What causes Plasma Treatments to decay?
In the case of plasma cleaning, parts will tend to remain in a cleaned state indefinitely as long as they are stored under clean conditions and are free from atmospheric contaminants or from the transfer of oils and salts by e.g. touching with bare skin.
The situation is a little more complex in the case of polymers. The cleanliness factors above still apply but surface activation is now dominant in increasing the surface energy of the material. The reduction in the effectiveness of plasma treatment over time, i.e. the reduction in surface energy, is known technically as hydrophobic recovery. The bulk properties of a plasma-treated material remain unchanged in comparison to the surface and over time the molecules from within the bulk may migrate to the surface through thermodynamically driven reorientation, causing the oxygen-containing polar groups to be relocated underneath the surface.

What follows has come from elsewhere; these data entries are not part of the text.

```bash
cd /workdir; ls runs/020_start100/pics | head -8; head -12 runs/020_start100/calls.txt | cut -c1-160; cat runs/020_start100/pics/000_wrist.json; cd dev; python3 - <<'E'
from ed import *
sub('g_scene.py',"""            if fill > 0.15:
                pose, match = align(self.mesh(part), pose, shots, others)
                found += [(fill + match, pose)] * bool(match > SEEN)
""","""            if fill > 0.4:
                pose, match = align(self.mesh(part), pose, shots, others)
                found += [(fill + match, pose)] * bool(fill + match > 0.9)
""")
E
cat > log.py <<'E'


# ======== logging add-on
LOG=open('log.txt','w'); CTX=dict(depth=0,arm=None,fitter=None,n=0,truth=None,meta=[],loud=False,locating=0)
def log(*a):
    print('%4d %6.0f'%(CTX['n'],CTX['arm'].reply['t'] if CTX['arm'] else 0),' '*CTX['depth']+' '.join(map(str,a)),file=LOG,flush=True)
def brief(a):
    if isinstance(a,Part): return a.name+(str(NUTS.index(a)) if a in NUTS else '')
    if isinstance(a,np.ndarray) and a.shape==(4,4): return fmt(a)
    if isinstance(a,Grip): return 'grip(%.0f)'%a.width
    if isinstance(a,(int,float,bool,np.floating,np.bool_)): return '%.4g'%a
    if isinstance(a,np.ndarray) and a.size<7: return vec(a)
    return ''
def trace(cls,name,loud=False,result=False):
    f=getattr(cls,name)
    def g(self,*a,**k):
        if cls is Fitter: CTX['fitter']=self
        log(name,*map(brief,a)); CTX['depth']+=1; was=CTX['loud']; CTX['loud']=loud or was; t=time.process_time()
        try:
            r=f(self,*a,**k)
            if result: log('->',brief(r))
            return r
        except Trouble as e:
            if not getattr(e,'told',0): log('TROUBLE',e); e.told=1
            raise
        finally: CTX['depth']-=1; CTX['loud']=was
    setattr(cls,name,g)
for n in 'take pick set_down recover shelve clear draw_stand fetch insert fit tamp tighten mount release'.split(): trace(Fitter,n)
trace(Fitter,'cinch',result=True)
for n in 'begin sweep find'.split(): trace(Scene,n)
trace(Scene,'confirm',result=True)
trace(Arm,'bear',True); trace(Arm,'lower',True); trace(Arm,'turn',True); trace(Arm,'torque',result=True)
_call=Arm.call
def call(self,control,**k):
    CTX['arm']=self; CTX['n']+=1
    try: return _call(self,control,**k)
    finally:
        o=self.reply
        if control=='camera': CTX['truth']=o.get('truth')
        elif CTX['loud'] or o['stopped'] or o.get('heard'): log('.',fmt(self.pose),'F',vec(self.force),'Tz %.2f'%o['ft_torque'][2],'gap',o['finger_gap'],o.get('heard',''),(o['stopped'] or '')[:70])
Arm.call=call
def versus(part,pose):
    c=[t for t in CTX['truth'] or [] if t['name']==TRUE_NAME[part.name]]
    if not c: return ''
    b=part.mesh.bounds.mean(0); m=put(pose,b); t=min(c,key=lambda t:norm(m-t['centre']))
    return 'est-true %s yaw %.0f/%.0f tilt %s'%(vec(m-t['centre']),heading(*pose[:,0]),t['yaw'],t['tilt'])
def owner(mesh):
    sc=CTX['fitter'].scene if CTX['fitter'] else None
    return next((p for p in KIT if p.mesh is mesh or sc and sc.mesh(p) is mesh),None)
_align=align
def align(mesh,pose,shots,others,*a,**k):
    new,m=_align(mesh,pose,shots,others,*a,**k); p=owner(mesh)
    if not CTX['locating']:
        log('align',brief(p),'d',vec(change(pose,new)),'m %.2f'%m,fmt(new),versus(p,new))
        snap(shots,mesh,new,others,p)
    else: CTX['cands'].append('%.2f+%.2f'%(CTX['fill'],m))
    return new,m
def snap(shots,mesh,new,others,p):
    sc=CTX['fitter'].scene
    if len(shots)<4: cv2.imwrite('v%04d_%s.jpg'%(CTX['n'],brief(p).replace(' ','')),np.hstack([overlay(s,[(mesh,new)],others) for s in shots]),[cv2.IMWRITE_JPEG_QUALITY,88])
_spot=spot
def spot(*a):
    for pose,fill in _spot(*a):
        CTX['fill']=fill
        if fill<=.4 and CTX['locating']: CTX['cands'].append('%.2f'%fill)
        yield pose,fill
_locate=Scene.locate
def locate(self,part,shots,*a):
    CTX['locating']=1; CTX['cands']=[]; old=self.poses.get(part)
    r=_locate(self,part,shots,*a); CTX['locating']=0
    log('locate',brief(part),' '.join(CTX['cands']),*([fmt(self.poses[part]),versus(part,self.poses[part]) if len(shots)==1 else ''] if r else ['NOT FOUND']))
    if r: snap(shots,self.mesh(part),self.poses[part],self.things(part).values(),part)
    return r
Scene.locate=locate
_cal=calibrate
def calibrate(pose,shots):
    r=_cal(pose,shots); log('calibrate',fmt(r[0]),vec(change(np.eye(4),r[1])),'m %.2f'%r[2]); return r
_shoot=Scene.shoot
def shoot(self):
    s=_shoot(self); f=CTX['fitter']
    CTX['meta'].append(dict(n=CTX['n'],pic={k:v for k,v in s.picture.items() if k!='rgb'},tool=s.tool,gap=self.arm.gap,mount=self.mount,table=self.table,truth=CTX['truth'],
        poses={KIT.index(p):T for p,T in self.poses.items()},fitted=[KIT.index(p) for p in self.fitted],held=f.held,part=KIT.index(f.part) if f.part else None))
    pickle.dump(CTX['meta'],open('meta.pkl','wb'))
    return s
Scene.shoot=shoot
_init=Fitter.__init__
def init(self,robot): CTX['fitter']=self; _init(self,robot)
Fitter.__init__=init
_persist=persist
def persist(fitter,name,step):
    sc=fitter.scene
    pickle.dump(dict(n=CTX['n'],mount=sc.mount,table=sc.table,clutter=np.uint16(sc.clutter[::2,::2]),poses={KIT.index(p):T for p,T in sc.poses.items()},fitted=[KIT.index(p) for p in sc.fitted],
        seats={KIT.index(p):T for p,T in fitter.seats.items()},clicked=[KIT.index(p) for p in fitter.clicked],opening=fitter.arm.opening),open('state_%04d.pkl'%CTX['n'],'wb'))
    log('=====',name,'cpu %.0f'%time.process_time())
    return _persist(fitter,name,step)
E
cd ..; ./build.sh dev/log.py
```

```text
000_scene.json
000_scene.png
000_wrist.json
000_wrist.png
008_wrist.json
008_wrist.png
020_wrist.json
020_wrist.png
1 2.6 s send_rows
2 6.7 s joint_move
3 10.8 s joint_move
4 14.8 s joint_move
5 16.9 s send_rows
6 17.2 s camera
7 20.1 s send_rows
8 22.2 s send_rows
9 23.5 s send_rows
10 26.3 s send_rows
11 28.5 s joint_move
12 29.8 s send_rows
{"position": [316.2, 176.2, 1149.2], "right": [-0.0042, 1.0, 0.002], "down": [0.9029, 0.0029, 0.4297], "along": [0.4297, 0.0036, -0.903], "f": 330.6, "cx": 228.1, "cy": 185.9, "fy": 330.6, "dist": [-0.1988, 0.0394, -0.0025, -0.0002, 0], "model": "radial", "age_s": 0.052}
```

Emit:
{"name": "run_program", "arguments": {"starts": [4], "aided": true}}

This recovery is to a large extent a characteristic of the material rather than the plasma treatment and we will discuss some reasons for this below.
Type of material
The characteristics of the material undergoing plasma treatment are one of the most important factors that affect the rate of hydrophobic recovery. Some polymers are more tightly packed, and the sub-surface molecules have less freedom of movement, hindering their ability to relocate to the surface and thus slowing down the recovery process. Conversely, lower density polymers can more easily reorientate and the oxygen-containing surface molecules will in turn migrate into the bulk. Low molecular weight additives such as plasticizers and pigments will, if present, also migrate back to the surface over time.
Figure 1 demonstrates this difference by comparing the hydrophobic recovery of low-density polyethene (LDPE) and high-density polyethylene (HDPE). LDPE recovers to a lower energy state (higher water angle) than HDPE, although both materials retain a higher surface energy than the untreated materials, even after several weeks.
Fig 1: Change in water angle(⁰) of High-Density Polyethylene (HDPE) and Low-Density Polyethylene (LDPE) after plasma treatment.
There are many other intrinsic properties of a polymer that may have an effect on the rate of recovery, such as crystallinity, polarity, conductivity etc.
Figure 2 demonstrates the differences between three different polymers after undergoing the same plasma treatment and being stored under the same conditions. It can be seen that, not only is the rate of recovery different, but some polymers are treated much more effectively than others, with polystyrene (PS) remaining in a high state of activation even after several weeks.
Once again, it can also be seen that all of the materials remain in an activated state and never fully recover to the untreated low energy state level.
Fig 2: Water angle(⁰) of 3 different polymers after undergoing the same plasma treatment.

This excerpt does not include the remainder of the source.